Make time for self care
“If you’re feeling anxious, there are some great apps out there that help with mindfulness,” says Bev. “If that’s not for you, managing self care could be speaking to someone you love and trust so you don’t feel so isolated.” Talking about your fears or negative thoughts about your pregnancy (with a trusted and non-judgemental loved one) can help with processing those emotions and being in a positive social environment can help with distraction.
Allow yourself to live in the moment—and think ahead
While it’s important to process your grief following a loss (more on that here), allowing yourself to live in the moment of this pregnancy will help you connect with your baby.
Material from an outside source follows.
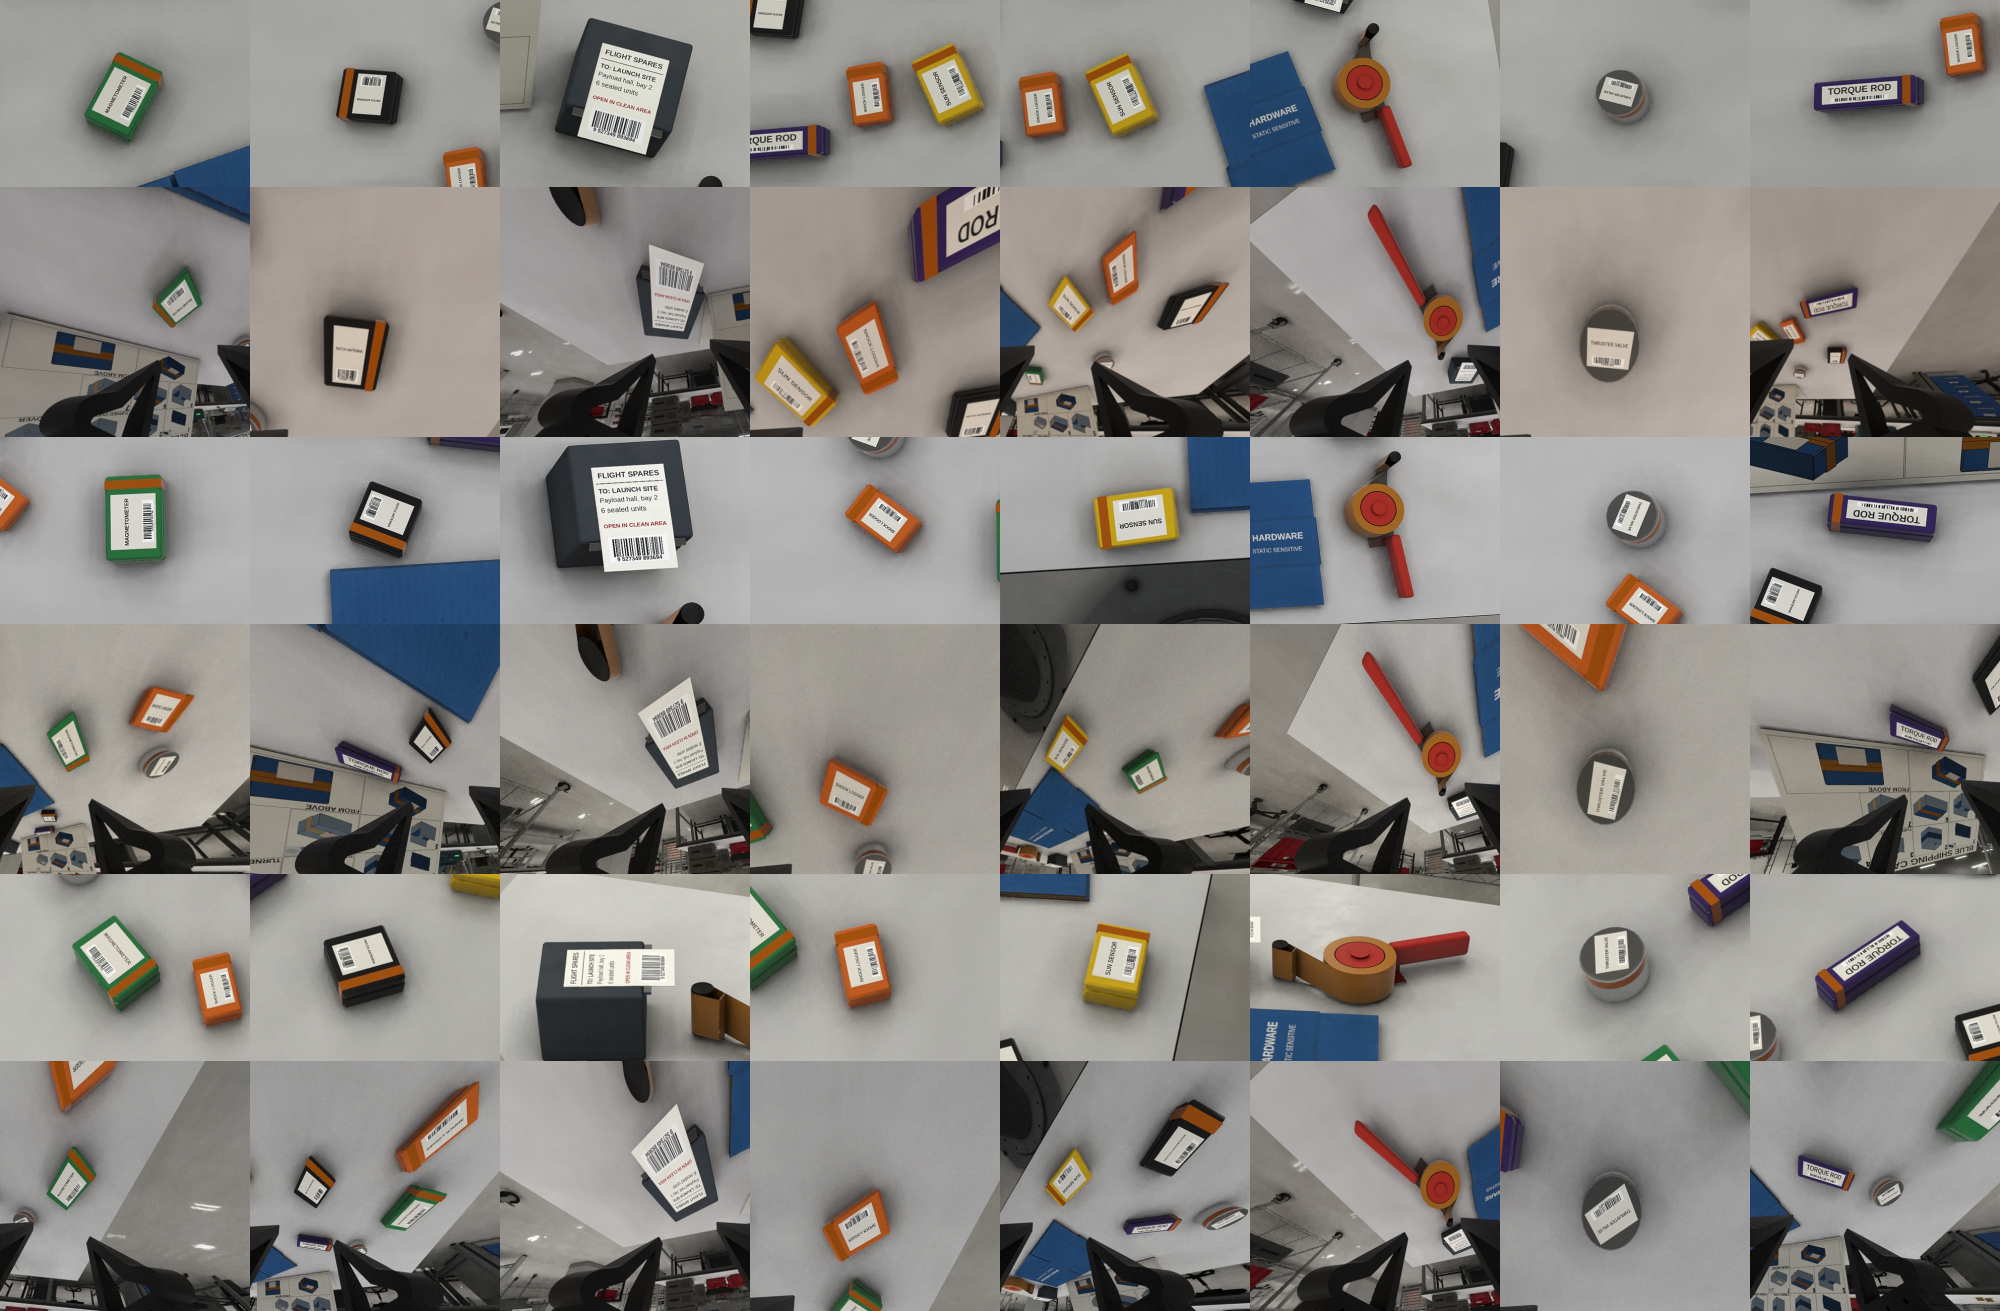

Be an active participant in those ultrasound appointments and feel those kicks (and share them with your partner if you have one). And, dream a little about the future: making plans for the baby can make a big difference in your experience of pregnancy.
Turn to a medical professional
Getting some reassurance from an expert can make a big difference in how you’re experiencing your pregnancy. “It's really important to have a professional you can turn to, even if it means going in to see the nurse who's following you in the clinic to maybe check the baby's heartbeat or to get an ultrasound if necessary. You don't even really need to see the gynecologist—you just need to see someone, even if it's just for anxiety reasons.”
Turn to a mental health professional
“If you find there’s sadness, grief and anxiety that’s unrelenting, and that is leading to obsessive worries or panic attacks, those are times you might need to seek more professional help,” says Bev. You can always start with your primary care physician or your therapist if you have one, but there are also specialists that can address your specific concerns relating to miscarriage and pregnancy. “I also want to stress that medications—in particular antidepressants—are generally considered safe in pregnancy and they can be very, very helpful,” says Bev. Make sure to talk to your doctor about mental health medications, especially if you were taking them prior to pregnancy. “If it’s something that can be considered, it can make a big difference in terms of mental health during pregnancy and also postpartum.”